A en juger par les statistiques actuelles du trafic, on estime que la bande passante disponible diminuerait de près de 75 %. Les Fournisseurs pourraient alors se résoudre à mettre en place des quotas de données brutes par utilisateur, avec un coût supplémentaire pour les utilisateurs au trafic entièrement légitime. Le débat fait actuellement rage au sein de la communauté Bittorent, et nombreuses sont les voix qui s'élèvent contre cette mesure qui pourrait mettre le réseau à genoux et perturber le trafic mondial. Les scénarios catastrophes ne manquent pas, comme la décision de rendre illégale la possession d'un client Bittorrent par les différents gouvernements. On n'en est bien sûr pas encore là mais les répercussions envisageables ne laissent pas moins des sueurs froides chez les responsables réseau et les entreprises dont la qualité de la bande passante est primordiale.
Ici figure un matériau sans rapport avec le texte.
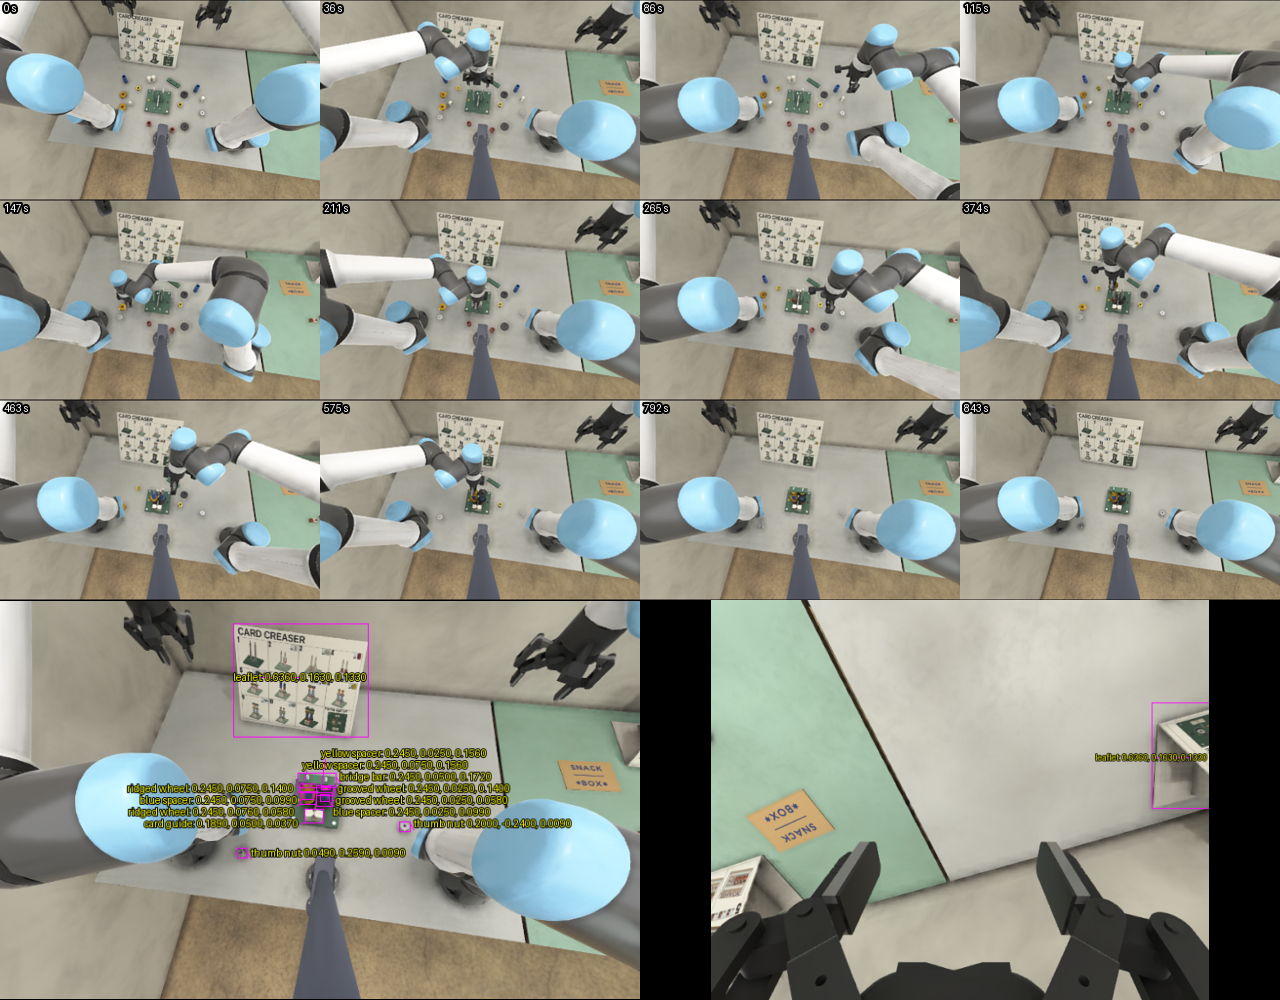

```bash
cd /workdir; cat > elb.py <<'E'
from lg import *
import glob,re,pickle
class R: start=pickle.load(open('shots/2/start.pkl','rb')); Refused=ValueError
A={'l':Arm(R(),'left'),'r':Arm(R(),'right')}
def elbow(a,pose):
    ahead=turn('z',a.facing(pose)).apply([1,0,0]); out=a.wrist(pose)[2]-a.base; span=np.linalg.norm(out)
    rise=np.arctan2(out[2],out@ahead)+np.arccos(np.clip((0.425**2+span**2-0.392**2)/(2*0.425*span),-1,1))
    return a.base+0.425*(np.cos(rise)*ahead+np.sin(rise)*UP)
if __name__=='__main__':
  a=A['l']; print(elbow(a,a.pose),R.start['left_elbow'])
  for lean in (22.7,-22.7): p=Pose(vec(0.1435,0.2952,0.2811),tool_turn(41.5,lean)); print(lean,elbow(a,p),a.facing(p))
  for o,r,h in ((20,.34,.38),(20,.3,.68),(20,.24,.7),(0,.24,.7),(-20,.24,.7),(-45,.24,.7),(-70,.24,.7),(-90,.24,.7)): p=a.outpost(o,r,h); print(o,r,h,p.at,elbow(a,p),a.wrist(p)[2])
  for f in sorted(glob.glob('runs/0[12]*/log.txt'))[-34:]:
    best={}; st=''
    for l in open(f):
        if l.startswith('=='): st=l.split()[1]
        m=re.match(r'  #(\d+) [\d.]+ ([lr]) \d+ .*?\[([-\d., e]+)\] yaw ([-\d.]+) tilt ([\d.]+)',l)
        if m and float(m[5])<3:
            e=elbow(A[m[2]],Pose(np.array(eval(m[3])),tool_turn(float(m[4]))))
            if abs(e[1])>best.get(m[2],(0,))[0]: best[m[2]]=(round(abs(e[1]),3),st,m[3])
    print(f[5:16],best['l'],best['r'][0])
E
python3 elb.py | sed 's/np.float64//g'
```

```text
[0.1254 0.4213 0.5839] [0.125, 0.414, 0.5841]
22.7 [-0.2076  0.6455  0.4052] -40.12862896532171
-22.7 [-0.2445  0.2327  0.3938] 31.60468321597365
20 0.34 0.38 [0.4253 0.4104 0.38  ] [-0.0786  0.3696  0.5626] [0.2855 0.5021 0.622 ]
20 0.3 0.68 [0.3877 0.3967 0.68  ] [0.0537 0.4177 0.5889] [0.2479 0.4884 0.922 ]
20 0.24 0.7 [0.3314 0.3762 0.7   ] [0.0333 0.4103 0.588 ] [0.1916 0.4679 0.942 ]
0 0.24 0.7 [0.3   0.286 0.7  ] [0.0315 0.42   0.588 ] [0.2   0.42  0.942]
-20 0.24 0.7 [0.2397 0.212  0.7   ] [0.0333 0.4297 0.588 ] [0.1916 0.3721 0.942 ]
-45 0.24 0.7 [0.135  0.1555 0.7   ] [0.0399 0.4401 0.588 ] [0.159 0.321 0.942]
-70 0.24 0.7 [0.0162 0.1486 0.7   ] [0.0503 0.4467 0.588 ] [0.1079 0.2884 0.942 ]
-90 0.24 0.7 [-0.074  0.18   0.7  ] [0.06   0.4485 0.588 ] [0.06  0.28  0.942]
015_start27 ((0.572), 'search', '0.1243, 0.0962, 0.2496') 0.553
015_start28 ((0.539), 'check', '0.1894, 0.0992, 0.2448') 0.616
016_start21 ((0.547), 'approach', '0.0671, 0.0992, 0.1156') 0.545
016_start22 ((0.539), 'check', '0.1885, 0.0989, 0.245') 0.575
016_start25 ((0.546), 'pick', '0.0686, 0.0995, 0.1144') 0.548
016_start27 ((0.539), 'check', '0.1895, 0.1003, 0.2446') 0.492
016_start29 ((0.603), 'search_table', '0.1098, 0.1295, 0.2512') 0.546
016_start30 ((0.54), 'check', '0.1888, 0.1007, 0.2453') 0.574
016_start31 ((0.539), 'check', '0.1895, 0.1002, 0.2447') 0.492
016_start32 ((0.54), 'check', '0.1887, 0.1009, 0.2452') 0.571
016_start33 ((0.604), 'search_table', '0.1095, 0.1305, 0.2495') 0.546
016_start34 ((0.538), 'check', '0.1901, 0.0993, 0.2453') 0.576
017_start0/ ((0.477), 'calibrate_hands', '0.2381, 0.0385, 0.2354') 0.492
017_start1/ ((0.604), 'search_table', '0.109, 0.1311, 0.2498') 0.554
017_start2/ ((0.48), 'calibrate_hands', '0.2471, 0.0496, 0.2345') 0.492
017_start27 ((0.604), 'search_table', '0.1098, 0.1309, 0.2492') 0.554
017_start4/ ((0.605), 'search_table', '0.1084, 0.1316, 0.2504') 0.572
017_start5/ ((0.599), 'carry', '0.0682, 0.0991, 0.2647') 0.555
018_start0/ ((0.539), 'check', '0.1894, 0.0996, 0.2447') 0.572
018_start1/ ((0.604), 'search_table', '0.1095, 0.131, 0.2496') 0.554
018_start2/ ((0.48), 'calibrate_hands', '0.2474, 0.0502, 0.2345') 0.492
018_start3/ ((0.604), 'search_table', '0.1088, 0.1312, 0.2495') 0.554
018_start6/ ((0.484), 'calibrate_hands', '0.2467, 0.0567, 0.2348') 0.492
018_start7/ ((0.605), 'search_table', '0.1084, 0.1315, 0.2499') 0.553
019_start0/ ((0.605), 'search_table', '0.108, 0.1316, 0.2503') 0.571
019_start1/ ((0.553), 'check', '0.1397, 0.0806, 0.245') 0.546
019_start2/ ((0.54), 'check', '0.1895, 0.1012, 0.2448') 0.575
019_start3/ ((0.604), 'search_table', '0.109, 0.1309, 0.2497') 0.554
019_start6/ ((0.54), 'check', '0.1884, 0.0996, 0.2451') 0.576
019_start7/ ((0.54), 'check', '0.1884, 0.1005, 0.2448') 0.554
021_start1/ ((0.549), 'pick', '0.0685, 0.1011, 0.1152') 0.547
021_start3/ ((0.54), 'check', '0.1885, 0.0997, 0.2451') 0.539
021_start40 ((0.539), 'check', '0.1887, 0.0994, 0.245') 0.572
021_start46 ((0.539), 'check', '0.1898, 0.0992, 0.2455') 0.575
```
En effet, payer une fortune son fournisseur ne sert pas à grand-chose si les câbles qui relient les fournisseurs entre eux sont eux-mêmes engorgés.
La nuit dernière, la société Bittorrent, qui édite µTorrent,
a réagi violemment aux accusations du Register en déclarant que la manoeuvre était au contraire là pour mettre en place un contrôle des surcharges réseau plus efficace que ce que TCP a à offrir. Cette déclaration tardive ne semble pas convaincre grand monde.
Conclusion et liens qui vont bien
Les cyniques diront qu'il ne reste plus qu'à espérer que les développeurs sauront faire la part des choses. Quoi qu'il en soit, cela pose la question de la responsabilité des éditeurs de logiciels quant à l'état du réseau résultant de leur utilisation. L'internet actuel repose sur l'idée naïve que tout le monde joue fair-play. Cela n'est pas sans rappeler la faille DNS critique de l'été dernier, elle aussi est le résultat d'un certain laxisme dans la sécurité des fondations du Web. Il sera peut-être nécessaire de revoir toute l'infrastructure.